Best Book Buys of 2018 (four of which were gifts)



Twenty-eighteen was a year of great change. In April, we sold our home of ten years and started packing up our belongings. We moved in early July, settling several hundred kilometres to the northeast. The books that once surrounded now lie boxed in the dark basement of the house we're renting on the banks of the Rideau Canal.

Living in a house without bookshelves is disorienting. Where I once knew where everything was, passing by the same books day after day, month after month, year after year, I now spend hours hunting. This past summer I bought a copy of James M. Cain's Serenade because I wanted to reread it. There's a copy in the basement... but where?

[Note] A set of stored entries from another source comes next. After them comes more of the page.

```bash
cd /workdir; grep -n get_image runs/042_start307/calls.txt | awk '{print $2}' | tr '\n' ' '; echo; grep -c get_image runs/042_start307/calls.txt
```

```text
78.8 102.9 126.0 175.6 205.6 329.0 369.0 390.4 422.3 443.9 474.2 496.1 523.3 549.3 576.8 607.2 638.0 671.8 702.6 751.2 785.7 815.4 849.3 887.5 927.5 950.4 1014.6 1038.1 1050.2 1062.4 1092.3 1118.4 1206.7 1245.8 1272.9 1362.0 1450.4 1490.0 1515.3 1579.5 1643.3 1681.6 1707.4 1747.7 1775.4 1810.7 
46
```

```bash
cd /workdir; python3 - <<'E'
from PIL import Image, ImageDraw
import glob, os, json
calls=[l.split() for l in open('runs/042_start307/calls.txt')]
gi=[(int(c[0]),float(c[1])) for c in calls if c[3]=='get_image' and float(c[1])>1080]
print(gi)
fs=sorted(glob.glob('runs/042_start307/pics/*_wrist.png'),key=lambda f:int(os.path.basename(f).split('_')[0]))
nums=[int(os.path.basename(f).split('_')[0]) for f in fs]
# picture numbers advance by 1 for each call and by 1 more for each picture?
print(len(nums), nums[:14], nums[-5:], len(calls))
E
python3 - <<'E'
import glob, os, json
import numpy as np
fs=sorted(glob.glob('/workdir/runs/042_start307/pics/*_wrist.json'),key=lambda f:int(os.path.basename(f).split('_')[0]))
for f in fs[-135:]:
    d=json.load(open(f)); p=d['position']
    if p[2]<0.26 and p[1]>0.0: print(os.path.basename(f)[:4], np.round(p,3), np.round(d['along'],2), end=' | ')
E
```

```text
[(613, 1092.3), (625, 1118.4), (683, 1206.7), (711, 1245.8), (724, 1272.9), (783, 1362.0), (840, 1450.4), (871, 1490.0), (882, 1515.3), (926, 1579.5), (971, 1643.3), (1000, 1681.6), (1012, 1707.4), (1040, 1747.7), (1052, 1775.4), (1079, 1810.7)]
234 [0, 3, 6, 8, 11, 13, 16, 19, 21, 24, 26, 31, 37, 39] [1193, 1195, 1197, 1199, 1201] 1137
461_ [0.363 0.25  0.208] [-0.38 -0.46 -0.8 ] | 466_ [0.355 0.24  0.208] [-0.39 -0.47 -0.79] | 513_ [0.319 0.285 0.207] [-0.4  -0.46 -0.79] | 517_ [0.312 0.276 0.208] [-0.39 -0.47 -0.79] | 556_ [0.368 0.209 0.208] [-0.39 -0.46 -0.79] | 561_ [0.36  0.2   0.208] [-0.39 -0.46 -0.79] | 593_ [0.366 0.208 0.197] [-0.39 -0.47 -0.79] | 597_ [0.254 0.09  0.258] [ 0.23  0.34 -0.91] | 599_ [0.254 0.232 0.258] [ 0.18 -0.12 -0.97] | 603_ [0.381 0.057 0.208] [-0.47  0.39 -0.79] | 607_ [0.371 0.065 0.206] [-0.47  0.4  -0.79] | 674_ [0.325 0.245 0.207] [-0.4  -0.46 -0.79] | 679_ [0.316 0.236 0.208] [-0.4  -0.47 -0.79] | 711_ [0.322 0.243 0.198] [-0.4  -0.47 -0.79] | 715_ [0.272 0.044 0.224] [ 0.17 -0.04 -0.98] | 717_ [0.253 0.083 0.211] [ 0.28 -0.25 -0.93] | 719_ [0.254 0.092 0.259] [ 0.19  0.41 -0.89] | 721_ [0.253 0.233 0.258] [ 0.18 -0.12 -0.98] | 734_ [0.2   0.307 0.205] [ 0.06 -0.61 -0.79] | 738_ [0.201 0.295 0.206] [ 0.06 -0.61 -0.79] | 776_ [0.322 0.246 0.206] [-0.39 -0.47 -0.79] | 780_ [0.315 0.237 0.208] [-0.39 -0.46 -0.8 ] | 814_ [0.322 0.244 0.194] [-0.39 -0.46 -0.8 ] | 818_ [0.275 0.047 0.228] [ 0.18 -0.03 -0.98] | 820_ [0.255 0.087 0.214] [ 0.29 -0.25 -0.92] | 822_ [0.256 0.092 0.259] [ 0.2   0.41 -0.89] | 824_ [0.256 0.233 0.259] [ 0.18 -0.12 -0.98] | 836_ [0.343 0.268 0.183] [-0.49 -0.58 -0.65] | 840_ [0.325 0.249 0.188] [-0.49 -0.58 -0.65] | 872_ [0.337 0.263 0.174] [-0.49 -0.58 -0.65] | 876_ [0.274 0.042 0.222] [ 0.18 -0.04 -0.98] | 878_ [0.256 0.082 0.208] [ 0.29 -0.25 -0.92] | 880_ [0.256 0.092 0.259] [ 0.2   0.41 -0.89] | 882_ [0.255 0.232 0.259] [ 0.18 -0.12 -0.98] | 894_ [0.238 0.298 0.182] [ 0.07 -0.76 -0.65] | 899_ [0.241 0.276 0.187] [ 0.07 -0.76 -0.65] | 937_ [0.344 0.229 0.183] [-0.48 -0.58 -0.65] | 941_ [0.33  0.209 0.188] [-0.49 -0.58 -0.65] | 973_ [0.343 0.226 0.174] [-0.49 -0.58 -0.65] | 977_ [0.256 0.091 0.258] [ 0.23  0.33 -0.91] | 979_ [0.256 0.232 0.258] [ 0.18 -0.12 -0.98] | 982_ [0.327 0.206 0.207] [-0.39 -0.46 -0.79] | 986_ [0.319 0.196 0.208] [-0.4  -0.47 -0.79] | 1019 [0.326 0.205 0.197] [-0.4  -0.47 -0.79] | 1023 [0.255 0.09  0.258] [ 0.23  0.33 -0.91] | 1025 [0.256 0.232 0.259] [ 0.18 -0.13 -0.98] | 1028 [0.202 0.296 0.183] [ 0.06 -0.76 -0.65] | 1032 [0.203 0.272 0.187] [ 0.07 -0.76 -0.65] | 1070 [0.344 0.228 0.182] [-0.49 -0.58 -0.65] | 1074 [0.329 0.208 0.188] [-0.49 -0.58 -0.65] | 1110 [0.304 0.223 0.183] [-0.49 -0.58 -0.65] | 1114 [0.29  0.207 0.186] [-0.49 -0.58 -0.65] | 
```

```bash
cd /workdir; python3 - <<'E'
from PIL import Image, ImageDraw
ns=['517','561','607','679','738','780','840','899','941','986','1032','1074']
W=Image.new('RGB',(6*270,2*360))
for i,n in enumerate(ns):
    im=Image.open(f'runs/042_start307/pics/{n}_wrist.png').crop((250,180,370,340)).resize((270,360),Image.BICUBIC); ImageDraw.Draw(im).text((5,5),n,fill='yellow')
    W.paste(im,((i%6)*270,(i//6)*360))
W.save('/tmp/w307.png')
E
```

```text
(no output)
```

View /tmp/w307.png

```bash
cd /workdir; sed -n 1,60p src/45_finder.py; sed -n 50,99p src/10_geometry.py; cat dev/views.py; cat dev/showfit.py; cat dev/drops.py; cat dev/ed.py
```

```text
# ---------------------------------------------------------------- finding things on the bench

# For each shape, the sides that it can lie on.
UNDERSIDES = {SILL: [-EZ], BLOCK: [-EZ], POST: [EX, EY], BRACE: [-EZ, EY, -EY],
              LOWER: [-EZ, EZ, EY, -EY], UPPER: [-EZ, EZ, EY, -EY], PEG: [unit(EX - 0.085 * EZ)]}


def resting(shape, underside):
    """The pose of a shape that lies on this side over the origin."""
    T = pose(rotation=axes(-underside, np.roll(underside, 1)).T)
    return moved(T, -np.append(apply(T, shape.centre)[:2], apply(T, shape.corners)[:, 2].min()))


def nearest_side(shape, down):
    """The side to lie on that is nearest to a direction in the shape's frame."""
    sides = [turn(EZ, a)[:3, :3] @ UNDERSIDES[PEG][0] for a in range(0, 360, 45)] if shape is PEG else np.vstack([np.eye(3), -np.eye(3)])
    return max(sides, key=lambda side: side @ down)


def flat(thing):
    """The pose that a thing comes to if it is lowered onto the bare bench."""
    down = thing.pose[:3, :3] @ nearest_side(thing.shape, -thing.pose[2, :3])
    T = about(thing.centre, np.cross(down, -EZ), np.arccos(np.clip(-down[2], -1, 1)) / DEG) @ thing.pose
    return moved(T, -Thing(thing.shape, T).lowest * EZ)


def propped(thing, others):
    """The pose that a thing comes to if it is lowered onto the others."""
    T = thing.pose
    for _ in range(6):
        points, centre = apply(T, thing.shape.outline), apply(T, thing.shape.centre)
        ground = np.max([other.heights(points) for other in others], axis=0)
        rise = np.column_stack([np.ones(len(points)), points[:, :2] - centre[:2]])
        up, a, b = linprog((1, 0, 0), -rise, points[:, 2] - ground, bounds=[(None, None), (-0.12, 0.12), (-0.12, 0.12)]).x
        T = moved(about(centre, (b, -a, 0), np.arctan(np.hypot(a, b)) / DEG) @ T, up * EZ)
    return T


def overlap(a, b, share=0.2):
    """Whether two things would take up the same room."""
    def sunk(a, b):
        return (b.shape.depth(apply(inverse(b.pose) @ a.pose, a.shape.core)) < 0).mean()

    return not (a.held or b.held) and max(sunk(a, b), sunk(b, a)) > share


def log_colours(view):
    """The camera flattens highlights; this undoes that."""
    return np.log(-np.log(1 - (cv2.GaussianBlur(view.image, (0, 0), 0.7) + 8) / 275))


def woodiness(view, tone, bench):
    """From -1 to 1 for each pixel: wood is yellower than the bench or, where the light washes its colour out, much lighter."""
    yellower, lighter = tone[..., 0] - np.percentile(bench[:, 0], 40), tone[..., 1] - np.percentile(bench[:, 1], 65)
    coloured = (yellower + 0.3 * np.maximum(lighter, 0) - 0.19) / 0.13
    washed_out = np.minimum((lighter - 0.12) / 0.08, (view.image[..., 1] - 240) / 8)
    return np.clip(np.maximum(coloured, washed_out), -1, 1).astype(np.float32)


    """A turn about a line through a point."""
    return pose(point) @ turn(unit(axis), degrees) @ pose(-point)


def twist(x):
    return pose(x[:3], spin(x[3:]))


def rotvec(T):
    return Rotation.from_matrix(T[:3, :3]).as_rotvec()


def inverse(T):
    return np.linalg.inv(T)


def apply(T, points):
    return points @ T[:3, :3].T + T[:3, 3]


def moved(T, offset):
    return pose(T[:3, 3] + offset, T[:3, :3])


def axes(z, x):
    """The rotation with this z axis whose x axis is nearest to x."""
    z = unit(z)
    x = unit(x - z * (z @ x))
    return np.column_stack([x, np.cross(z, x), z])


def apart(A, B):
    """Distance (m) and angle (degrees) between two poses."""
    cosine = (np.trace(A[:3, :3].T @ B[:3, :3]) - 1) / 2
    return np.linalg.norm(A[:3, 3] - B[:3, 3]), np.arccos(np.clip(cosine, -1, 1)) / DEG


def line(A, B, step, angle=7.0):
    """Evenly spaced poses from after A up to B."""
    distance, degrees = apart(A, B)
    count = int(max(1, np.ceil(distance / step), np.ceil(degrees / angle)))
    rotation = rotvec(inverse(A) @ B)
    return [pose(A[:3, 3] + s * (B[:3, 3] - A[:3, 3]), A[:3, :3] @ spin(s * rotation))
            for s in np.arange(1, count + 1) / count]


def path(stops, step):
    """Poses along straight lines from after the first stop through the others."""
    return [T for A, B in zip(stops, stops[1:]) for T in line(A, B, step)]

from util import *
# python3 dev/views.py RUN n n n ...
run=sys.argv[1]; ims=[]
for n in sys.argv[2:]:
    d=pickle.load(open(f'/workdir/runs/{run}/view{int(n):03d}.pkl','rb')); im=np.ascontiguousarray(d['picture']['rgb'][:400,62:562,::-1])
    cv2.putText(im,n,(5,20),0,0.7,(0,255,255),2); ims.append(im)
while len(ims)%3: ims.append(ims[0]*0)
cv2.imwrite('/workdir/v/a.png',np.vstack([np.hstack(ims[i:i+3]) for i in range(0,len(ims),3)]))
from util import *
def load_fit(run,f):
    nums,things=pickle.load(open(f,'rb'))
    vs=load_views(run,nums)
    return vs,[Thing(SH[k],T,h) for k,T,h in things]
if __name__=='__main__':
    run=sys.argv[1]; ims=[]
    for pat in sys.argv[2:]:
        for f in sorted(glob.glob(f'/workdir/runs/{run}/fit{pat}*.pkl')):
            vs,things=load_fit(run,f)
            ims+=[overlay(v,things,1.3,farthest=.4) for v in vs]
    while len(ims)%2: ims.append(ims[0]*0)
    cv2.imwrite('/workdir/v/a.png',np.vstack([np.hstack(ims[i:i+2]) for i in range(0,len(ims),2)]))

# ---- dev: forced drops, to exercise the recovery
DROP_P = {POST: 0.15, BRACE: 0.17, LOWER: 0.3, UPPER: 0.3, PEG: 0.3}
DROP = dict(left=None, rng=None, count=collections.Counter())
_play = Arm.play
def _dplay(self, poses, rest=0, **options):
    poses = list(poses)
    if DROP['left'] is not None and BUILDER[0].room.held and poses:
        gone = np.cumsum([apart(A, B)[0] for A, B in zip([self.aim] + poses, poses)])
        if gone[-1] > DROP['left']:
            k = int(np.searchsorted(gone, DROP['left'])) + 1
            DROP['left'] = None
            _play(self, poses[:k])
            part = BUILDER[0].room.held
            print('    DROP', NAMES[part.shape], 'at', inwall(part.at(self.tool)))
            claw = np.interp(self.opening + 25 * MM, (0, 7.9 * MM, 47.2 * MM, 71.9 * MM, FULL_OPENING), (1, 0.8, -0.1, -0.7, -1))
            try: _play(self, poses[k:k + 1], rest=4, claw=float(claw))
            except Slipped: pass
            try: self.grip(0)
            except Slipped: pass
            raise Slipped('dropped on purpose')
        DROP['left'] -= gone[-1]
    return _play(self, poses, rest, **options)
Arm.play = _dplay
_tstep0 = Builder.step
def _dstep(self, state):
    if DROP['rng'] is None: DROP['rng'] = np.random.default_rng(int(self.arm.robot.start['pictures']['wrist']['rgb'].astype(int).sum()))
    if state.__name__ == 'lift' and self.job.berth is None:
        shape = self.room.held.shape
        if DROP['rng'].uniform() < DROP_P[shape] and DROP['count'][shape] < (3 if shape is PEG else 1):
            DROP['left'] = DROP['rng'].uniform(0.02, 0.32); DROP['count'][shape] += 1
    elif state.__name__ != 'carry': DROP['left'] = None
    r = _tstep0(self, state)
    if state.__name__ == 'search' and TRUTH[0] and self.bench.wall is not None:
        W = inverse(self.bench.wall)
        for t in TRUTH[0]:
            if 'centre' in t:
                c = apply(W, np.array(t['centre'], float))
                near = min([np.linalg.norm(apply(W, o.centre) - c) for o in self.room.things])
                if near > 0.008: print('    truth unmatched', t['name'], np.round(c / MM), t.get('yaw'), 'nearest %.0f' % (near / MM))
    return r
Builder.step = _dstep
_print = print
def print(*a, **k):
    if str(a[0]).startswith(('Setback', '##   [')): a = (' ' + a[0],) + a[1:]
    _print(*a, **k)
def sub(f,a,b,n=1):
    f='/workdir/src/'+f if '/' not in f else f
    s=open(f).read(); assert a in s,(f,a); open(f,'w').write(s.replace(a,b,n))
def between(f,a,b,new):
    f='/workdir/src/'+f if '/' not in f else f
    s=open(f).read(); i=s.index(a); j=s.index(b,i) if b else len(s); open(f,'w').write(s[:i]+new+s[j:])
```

I purchased fewer books this year. Why add to the confusion? This annual list of ten best buys – best acquisitions, really – was made strong through the generosity of friends.

Philistia
Grant Allen
London: Chatto & Windus, 1901

"A NEW EDITION" of Allen's first novel, published two years after his early death, this copy is well travelled. It began life in a Boots Booklovers Library, and somehow made its way to a British Columbia bookseller's shop. The book now sits on my desk, one hundred or so kilometres from Allen's birthplace.
Brother, Here's a Man!
Kim Beattie
New York: Macmillan, 1940

This birthday gift from my friend James Calhoun is the only biography of Joe Boyle. An extraordinary man, had Boyle been born south of the border, there would've been a movie and and a two-part American Experience documentary. We Canadians are so bad at these things.
Murder's No Picnic
E.L. Cushing
London: Wright & Brown, 1956

The first and only English edition of Cushing's 1953 debut novel, it vies Margerie Bonner's The Shapes That Creep as the worst mystery read this year. And yet my research into this forgotten Montreal mystery writer continues.
Maid-At-Arms
Enid Cushing [and Andre Norton]
New York: Fawcett, 1981

A curious romance about a closeted, corseted, petticoated poet and his masculine twin sister, written by an unsuccessful mystery writer in collaboration with a Science Fiction and Fantasy Hall of Fame member. Need I say more?

Rebound
Dick Diespecker
Toronto: Harlequin, 1953

After years searching for the great – only? – Vancouver post-war pulp, I asked my friend bowdler of Fly-By-Night if he might have a spare copy.  He did... and gave it to me as a gift. It didn't quite live up to expectations... but that cover!


The Magpie
Douglas Durkin
Toronto: University of Toronto
   Press, 1974

Reviewing Basil King's The Empty Sack here last month, I wondered whether it might just be the Great Canadian Post-Great War Novel. Beau not only suggested The Magpie, but gave me a copy. To be read after the holidays.


The Arch-Satirist
Frances de Wolfe Fenwick
Boston: Lothrop, Lee & Shepard,
   1910

A first novel by a journalist and elocutionist who once served as secretary to fellow novelist Sir Andrew Macphail. Described as a "clever novel" in the April 1910 Canadian Bookman.


The Complete Poems of
   John Glassco
John Glassco
London, ON: Canadian
   Poetry Press, 2018

A gift from Brian Treherne, who worked for over a decade editing this monumental work. Invaluable to any Glassco scholar.
The Street Called Straight
Basil King
New York: Harper, 1912

I read two Basil King novels this year, both of which made my annual list of three out-of-print books deserving reissue. This book was purchased in error from Babylon Revised Rare Books for US$75. What I'd meant to buy was their signed copy, listed at US$100. Je ne regrette rien
Christie Redfern's Troubles
[Margaret Murray Robertson]
London: Religious Tract Society,
   [c. 1866]

The most popular novel ever written by an instructress of the Sherbrooke Ladies' Academy, Sherbrooke, Canada East. Despite its commercial success, used copies are uncommon. I was fortunate in spotting this one being offered online from a UK bookseller.

Bonne année!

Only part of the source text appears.